Image Credit: Harmeet Rehal      

Manjas as Mobility Aids, 2023

Black milk crates, repurposed saris and dupattas, rope

Image Description: A single black milk crate is pictured. The top surface of the crate has various silk sarees, embroidered Panjabi fabric, and rope woven through it both horizontally and vertically, creating a crosshatch of golden yellows, deep navy blues, hints of turquoise, vibrant patterned pinks and purples, as well as faded greens, blues, and browns. Some of the fabrics are a solid hue, while others have a pattern that peaks out from within each warp and weft.
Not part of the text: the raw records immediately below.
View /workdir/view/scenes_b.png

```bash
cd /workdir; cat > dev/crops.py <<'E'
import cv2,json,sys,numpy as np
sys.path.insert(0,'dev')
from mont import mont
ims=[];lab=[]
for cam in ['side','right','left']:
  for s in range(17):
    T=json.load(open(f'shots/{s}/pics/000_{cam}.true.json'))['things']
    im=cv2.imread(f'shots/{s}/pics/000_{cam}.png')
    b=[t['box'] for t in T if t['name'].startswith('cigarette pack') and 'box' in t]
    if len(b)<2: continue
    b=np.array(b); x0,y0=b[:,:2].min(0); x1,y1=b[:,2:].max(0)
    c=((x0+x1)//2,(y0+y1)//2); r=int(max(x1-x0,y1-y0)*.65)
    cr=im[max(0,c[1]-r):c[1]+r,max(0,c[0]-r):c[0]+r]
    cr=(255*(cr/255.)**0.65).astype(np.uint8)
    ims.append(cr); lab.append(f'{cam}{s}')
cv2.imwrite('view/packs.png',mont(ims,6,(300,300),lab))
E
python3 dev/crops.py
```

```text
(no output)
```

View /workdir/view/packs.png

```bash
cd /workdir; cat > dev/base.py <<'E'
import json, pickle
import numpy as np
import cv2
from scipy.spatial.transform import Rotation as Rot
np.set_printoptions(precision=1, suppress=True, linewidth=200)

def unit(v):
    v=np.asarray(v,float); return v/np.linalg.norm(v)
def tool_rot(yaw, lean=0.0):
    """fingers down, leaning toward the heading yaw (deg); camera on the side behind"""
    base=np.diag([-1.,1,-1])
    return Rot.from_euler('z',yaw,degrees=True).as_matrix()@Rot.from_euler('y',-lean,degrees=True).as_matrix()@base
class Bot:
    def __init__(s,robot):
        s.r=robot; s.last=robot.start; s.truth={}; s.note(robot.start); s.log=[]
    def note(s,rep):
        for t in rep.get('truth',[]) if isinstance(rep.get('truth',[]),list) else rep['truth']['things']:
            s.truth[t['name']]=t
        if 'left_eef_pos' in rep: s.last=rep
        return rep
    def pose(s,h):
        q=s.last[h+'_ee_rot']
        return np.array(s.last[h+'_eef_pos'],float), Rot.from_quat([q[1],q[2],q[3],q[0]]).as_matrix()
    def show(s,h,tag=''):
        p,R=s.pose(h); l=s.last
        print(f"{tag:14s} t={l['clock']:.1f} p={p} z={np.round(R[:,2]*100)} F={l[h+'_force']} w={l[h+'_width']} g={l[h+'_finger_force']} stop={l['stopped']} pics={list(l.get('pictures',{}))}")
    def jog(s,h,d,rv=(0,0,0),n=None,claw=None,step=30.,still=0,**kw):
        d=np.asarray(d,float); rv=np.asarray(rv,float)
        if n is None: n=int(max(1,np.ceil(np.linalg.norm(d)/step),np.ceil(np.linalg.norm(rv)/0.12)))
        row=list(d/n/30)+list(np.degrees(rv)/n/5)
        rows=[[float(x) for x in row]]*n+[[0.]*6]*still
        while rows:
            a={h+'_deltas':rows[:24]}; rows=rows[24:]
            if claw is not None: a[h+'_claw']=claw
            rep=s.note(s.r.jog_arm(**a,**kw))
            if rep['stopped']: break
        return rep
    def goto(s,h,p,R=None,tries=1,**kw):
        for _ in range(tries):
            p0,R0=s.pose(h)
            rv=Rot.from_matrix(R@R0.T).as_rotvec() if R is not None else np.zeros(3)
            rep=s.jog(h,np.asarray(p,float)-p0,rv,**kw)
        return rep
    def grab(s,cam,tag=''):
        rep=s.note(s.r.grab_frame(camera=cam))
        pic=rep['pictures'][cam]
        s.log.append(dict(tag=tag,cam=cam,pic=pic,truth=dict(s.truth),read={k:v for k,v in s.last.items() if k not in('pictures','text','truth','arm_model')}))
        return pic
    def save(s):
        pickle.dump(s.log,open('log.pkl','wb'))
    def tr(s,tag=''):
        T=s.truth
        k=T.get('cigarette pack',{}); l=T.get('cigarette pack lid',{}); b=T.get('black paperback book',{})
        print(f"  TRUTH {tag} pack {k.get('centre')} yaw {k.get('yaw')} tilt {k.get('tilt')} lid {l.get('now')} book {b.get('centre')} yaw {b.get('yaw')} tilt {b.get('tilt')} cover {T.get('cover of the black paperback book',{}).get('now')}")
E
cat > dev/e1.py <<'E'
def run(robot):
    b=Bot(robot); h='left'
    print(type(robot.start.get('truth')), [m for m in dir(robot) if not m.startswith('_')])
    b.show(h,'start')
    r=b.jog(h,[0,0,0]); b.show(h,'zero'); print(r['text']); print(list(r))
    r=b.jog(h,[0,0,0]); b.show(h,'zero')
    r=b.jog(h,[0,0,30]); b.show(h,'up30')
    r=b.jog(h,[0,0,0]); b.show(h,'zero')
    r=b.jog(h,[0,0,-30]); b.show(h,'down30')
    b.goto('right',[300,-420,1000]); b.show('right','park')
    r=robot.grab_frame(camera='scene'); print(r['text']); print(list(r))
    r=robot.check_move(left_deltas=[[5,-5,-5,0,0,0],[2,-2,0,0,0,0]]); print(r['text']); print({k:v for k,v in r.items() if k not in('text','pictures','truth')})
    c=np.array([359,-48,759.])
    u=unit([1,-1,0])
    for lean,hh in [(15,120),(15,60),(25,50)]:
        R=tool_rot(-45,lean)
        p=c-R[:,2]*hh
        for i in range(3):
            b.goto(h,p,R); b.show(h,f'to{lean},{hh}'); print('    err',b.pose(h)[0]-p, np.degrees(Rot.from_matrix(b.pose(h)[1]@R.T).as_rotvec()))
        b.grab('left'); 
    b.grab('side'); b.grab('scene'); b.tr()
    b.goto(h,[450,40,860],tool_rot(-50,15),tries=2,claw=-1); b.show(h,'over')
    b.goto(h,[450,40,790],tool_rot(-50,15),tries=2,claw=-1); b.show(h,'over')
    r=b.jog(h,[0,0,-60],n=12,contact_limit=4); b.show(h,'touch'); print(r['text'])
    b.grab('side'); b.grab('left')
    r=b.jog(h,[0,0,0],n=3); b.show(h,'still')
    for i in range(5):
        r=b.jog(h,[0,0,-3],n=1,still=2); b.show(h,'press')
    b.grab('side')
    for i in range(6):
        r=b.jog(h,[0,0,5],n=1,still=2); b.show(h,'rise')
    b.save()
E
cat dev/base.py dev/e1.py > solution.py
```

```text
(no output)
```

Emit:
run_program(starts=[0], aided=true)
Manjas are Panjabi day beds/cots that are traditionally made with a simple wooden frame and colorful hand-woven rope. While, in western architecture and design, it is rare to find accessible spaces to rest in ways that are collective and whole, in Panjabi culture, Manjas are found in shared spaces that are both indoor and outdoor. Lying down and resting while in community is a major consideration within private and public Panjabi landscapes — Manjas give us permission to rest in relation to one another and their presence viscerally shifts our shared spaces.

This piece re-imagines the traditional Manja through upcycled, hand-woven Panjabi textiles and milk crates, the latter being an extremely utilitarian material. It attempts to honour the crip, working class, and racialized ritual of finding milk crates in factories, cleaning supply closets, kitchen fridges, back alleys, and flea market change rooms and using them as a seat or propping ourselves on them to ease our bodies during taxing shifts. This crip access hacking recalibrates the normative design and purpose of milk crates into a mobility aid. Bounding crates together to form a Manja allows for a more collective mobility aid that creates room for us to relationally rest and spill over. Softening the rigidity of the crates’ structure with woven Panjabi fabrics also creates room for a gentler and softer place to land.

I welcome you to sit on the Manja, to prop yourself on it, or to stim and engage with all the different textures throughout. Stay a while, there is no rush — I want you to rest and play with this piece however feels good.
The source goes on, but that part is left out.